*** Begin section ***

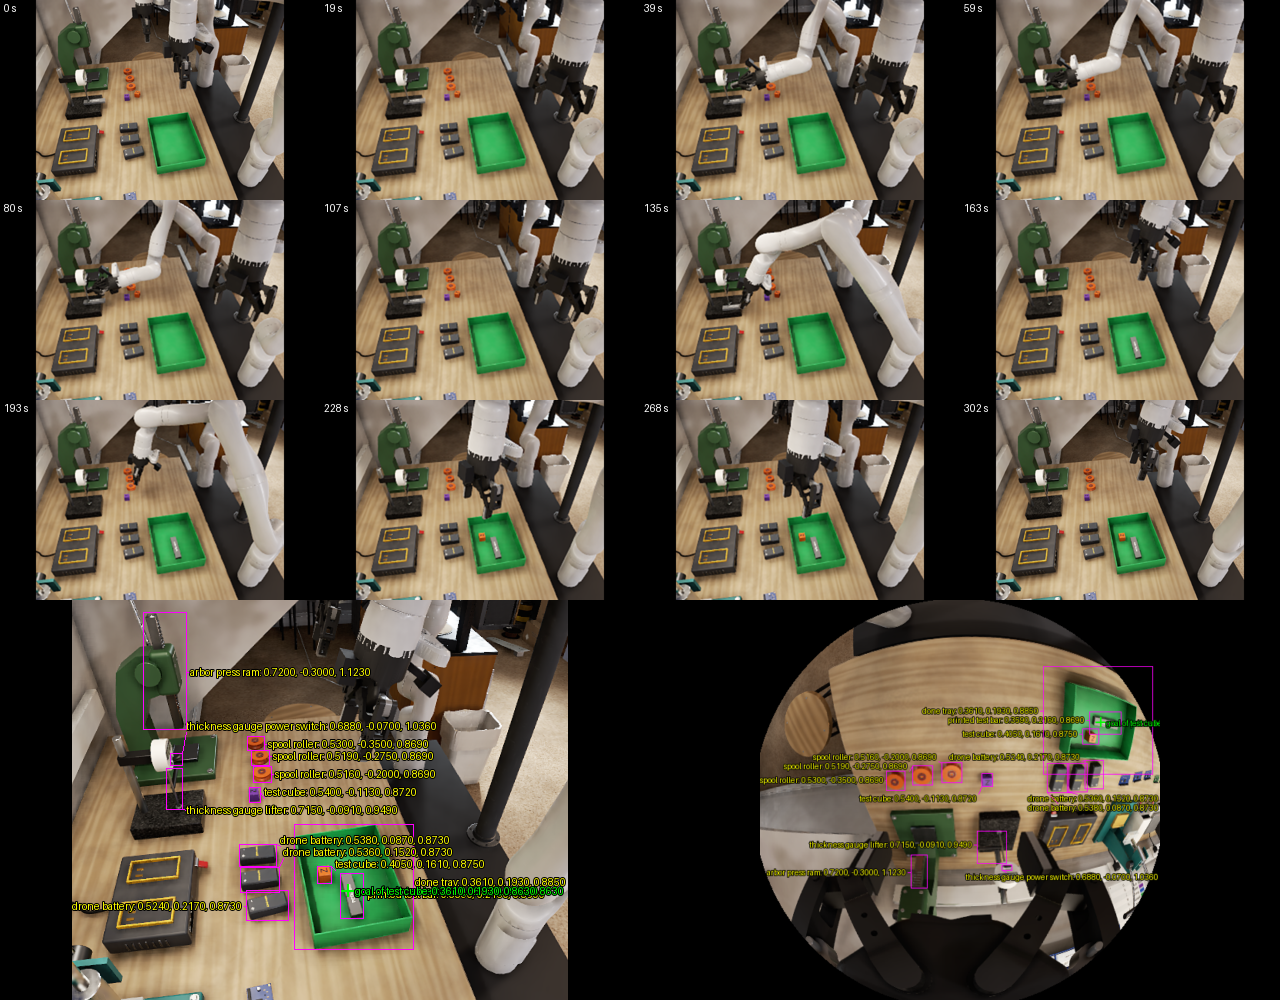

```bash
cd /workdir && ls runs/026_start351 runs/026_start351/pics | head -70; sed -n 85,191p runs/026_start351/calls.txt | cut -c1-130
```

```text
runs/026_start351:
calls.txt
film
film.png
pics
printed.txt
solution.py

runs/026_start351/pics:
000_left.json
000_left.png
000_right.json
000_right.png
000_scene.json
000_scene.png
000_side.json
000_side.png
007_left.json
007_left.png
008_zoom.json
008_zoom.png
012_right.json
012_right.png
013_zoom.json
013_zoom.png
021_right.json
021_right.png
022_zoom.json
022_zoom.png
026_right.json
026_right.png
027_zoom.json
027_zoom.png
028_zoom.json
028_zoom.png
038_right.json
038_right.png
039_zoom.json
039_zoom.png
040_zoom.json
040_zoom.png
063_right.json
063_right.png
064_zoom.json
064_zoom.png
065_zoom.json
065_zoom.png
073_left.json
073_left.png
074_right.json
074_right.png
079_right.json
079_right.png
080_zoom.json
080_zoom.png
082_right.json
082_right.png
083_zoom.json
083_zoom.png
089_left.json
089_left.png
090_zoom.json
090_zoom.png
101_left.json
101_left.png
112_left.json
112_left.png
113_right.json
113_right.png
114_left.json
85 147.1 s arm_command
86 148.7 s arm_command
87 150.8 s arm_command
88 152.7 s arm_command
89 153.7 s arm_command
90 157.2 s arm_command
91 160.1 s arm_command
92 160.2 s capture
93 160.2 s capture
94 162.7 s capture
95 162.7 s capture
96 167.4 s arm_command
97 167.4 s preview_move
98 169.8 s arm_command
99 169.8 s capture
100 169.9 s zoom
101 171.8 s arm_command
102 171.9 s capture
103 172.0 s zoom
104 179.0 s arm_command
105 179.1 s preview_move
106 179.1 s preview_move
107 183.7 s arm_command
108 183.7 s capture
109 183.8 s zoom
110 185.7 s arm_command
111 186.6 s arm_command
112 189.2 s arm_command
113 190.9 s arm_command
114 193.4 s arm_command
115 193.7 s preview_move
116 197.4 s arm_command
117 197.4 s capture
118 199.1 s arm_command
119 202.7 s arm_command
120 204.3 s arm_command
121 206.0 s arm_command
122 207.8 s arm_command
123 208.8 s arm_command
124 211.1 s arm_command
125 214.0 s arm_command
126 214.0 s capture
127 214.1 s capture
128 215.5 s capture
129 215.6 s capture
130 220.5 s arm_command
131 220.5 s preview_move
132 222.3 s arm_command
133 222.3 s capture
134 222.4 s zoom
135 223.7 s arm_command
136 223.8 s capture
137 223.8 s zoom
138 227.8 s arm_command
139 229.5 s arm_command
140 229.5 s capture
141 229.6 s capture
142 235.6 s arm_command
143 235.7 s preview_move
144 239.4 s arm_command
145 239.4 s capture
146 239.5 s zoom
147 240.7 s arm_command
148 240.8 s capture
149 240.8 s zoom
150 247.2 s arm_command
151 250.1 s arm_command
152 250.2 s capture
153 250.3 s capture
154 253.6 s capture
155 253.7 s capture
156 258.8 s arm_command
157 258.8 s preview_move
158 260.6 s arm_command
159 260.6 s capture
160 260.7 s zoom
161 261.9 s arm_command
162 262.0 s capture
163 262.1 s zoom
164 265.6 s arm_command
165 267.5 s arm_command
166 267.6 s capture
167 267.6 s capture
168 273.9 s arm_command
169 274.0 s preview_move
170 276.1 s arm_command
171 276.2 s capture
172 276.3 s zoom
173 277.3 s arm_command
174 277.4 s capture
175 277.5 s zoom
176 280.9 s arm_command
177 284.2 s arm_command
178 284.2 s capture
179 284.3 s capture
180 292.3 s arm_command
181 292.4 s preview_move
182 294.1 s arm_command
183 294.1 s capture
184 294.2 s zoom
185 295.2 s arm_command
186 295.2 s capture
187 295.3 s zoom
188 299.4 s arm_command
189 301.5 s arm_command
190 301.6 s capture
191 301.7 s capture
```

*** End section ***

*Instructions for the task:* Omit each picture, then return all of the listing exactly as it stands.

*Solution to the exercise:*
```bash
cd /workdir && ls runs/026_start351 runs/026_start351/pics | head -70; sed -n 85,191p runs/026_start351/calls.txt | cut -c1-130
```

```text
runs/026_start351:
calls.txt
film
film.png
pics
printed.txt
solution.py

runs/026_start351/pics:
000_left.json
000_left.png
000_right.json
000_right.png
000_scene.json
000_scene.png
000_side.json
000_side.png
007_left.json
007_left.png
008_zoom.json
008_zoom.png
012_right.json
012_right.png
013_zoom.json
013_zoom.png
021_right.json
021_right.png
022_zoom.json
022_zoom.png
026_right.json
026_right.png
027_zoom.json
027_zoom.png
028_zoom.json
028_zoom.png
038_right.json
038_right.png
039_zoom.json
039_zoom.png
040_zoom.json
040_zoom.png
063_right.json
063_right.png
064_zoom.json
064_zoom.png
065_zoom.json
065_zoom.png
073_left.json
073_left.png
074_right.json
074_right.png
079_right.json
079_right.png
080_zoom.json
080_zoom.png
082_right.json
082_right.png
083_zoom.json
083_zoom.png
089_left.json
089_left.png
090_zoom.json
090_zoom.png
101_left.json
101_left.png
112_left.json
112_left.png
113_right.json
113_right.png
114_left.json
85 147.1 s arm_command
86 148.7 s arm_command
87 150.8 s arm_command
88 152.7 s arm_command
89 153.7 s arm_command
90 157.2 s arm_command
91 160.1 s arm_command
92 160.2 s capture
93 160.2 s capture
94 162.7 s capture
95 162.7 s capture
96 167.4 s arm_command
97 167.4 s preview_move
98 169.8 s arm_command
99 169.8 s capture
100 169.9 s zoom
101 171.8 s arm_command
102 171.9 s capture
103 172.0 s zoom
104 179.0 s arm_command
105 179.1 s preview_move
106 179.1 s preview_move
107 183.7 s arm_command
108 183.7 s capture
109 183.8 s zoom
110 185.7 s arm_command
111 186.6 s arm_command
112 189.2 s arm_command
113 190.9 s arm_command
114 193.4 s arm_command
115 193.7 s preview_move
116 197.4 s arm_command
117 197.4 s capture
118 199.1 s arm_command
119 202.7 s arm_command
120 204.3 s arm_command
121 206.0 s arm_command
122 207.8 s arm_command
123 208.8 s arm_command
124 211.1 s arm_command
125 214.0 s arm_command
126 214.0 s capture
127 214.1 s capture
128 215.5 s capture
129 215.6 s capture
130 220.5 s arm_command
131 220.5 s preview_move
132 222.3 s arm_command
133 222.3 s capture
134 222.4 s zoom
135 223.7 s arm_command
136 223.8 s capture
137 223.8 s zoom
138 227.8 s arm_command
139 229.5 s arm_command
140 229.5 s capture
141 229.6 s capture
142 235.6 s arm_command
143 235.7 s preview_move
144 239.4 s arm_command
145 239.4 s capture
146 239.5 s zoom
147 240.7 s arm_command
148 240.8 s capture
149 240.8 s zoom
150 247.2 s arm_command
151 250.1 s arm_command
152 250.2 s capture
153 250.3 s capture
154 253.6 s capture
155 253.7 s capture
156 258.8 s arm_command
157 258.8 s preview_move
158 260.6 s arm_command
159 260.6 s capture
160 260.7 s zoom
161 261.9 s arm_command
162 262.0 s capture
163 262.1 s zoom
164 265.6 s arm_command
165 267.5 s arm_command
166 267.6 s capture
167 267.6 s capture
168 273.9 s arm_command
169 274.0 s preview_move
170 276.1 s arm_command
171 276.2 s capture
172 276.3 s zoom
173 277.3 s arm_command
174 277.4 s capture
175 277.5 s zoom
176 280.9 s arm_command
177 284.2 s arm_command
178 284.2 s capture
179 284.3 s capture
180 292.3 s arm_command
181 292.4 s preview_move
182 294.1 s arm_command
183 294.1 s capture
184 294.2 s zoom
185 295.2 s arm_command
186 295.2 s capture
187 295.3 s zoom
188 299.4 s arm_command
189 301.5 s arm_command
190 301.6 s capture
191 301.7 s capture
```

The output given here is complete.